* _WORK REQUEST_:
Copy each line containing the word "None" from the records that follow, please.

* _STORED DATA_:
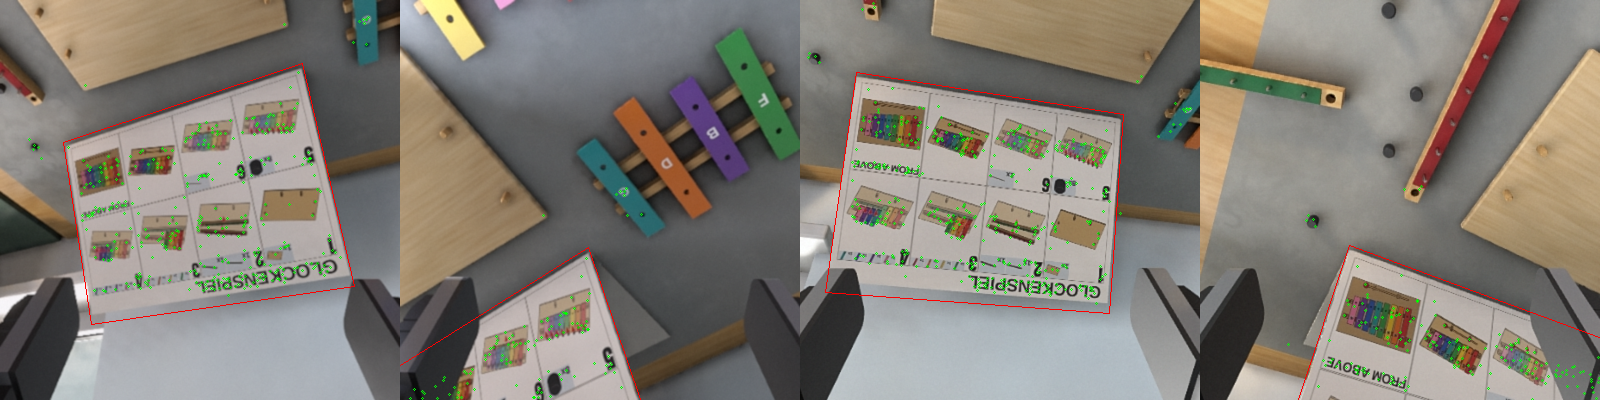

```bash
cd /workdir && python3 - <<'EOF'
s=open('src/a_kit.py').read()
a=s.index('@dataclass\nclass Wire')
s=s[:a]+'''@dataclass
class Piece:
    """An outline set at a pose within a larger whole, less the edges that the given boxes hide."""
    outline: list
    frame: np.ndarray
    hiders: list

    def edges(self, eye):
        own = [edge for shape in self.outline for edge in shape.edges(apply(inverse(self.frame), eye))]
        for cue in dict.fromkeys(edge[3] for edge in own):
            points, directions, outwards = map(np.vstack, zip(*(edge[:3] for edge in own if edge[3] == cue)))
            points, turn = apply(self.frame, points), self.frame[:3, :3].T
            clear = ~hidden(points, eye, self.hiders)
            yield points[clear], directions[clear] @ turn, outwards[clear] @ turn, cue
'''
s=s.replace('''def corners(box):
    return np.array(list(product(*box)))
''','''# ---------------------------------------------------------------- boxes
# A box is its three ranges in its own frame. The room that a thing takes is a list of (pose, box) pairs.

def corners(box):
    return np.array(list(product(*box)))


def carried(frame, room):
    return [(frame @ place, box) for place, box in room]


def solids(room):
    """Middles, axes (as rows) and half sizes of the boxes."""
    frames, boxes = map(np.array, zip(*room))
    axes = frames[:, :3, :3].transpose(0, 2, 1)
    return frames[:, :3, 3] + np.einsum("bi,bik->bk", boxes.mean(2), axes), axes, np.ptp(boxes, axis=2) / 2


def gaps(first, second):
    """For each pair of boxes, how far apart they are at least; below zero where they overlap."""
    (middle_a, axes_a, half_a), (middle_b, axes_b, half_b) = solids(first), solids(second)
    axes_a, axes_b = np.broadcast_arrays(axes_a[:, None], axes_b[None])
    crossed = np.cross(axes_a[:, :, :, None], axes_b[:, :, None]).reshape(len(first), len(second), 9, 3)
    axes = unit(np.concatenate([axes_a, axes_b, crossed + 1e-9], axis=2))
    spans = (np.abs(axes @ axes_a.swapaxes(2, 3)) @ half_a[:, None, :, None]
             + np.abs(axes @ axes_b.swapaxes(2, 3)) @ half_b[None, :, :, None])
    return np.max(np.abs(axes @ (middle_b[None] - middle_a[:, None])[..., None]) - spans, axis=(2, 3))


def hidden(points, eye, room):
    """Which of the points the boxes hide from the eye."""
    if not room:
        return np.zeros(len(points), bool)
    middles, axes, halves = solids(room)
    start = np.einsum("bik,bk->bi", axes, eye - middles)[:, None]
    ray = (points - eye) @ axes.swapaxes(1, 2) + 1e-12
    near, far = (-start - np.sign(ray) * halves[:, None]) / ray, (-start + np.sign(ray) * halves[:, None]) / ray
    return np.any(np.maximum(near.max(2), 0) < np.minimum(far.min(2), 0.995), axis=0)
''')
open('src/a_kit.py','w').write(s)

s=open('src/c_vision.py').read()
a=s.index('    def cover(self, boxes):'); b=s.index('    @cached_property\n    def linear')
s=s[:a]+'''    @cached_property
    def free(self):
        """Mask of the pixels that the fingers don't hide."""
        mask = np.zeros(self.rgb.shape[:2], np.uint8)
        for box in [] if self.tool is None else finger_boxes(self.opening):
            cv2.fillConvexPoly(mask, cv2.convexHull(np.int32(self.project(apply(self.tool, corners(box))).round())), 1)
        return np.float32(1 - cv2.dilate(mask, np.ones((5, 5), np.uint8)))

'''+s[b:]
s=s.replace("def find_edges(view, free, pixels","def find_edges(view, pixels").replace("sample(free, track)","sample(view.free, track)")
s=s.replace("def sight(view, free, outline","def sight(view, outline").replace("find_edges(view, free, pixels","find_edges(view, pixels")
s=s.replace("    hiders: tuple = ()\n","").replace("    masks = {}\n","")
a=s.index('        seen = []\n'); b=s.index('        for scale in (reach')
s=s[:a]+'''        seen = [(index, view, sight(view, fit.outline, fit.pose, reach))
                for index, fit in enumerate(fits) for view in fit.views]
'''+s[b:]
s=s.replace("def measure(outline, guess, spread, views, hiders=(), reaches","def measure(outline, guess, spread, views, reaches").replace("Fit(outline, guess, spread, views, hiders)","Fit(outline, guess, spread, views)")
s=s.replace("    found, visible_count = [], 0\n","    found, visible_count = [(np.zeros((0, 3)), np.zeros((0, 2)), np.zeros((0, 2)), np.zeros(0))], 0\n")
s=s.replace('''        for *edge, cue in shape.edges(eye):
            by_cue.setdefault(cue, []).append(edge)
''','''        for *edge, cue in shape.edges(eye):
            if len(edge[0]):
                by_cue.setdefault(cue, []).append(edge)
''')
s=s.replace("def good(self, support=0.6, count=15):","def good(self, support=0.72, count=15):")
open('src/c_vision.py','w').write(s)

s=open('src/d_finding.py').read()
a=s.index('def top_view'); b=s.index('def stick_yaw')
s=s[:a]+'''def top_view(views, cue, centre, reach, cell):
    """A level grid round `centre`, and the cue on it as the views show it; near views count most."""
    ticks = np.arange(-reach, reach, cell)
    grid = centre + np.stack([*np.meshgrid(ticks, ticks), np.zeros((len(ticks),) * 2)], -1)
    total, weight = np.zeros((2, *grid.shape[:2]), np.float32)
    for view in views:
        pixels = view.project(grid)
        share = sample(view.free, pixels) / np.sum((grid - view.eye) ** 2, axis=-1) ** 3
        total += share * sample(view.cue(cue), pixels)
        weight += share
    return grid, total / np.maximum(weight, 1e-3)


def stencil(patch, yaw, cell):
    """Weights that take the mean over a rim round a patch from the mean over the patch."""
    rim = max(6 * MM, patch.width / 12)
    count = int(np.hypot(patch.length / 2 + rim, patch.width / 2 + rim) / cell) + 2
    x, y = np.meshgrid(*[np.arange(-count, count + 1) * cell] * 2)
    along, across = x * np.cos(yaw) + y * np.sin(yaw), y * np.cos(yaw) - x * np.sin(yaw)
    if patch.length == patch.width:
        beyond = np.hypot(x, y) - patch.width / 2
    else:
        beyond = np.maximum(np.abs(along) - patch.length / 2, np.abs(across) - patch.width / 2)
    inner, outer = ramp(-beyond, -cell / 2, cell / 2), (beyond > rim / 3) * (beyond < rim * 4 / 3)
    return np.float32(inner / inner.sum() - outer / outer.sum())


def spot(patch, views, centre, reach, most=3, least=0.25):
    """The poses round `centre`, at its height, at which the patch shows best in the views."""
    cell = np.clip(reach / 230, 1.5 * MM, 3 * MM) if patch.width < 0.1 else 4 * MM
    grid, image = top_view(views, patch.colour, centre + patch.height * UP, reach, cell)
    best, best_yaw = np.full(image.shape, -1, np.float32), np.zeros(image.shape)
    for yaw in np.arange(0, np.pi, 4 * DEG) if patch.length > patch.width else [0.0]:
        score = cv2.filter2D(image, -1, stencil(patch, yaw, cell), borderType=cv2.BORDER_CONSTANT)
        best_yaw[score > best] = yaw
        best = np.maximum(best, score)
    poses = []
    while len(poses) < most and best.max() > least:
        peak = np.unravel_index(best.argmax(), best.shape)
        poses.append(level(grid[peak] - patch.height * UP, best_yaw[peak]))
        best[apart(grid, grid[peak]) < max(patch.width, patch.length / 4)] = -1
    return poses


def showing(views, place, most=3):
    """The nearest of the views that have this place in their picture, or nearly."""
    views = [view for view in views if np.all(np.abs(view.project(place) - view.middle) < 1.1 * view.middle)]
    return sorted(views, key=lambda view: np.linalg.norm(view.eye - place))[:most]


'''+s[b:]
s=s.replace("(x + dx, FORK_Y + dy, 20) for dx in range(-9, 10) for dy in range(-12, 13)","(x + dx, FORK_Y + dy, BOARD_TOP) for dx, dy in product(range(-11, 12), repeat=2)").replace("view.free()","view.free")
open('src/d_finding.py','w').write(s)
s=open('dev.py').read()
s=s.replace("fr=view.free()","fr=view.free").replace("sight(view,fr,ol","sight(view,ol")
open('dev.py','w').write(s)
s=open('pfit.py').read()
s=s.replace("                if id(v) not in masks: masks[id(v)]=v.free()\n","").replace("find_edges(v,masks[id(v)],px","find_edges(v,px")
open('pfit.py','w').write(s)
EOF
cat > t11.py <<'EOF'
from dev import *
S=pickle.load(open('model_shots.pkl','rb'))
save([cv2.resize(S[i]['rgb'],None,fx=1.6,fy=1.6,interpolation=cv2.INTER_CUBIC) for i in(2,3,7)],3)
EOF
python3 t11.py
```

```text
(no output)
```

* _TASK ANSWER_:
    axes_a, axes_b = np.broadcast_arrays(axes_a[:, None], axes_b[None])
    crossed = np.cross(axes_a[:, :, :, None], axes_b[:, :, None]).reshape(len(first), len(second), 9, 3)
    spans = (np.abs(axes @ axes_a.swapaxes(2, 3)) @ half_a[:, None, :, None]
             + np.abs(axes @ axes_b.swapaxes(2, 3)) @ half_b[None, :, :, None])
    return np.max(np.abs(axes @ (middle_b[None] - middle_a[:, None])[..., None]) - spans, axis=(2, 3))
    start = np.einsum("bik,bk->bi", axes, eye - middles)[:, None]
    near, far = (-start - np.sign(ray) * halves[:, None]) / ray, (-start + np.sign(ray) * halves[:, None]) / ray
        for box in [] if self.tool is None else finger_boxes(self.opening):
save([cv2.resize(S[i]['rgb'],None,fx=1.6,fy=1.6,interpolation=cv2.INTER_CUBIC) for i in(2,3,7)],3)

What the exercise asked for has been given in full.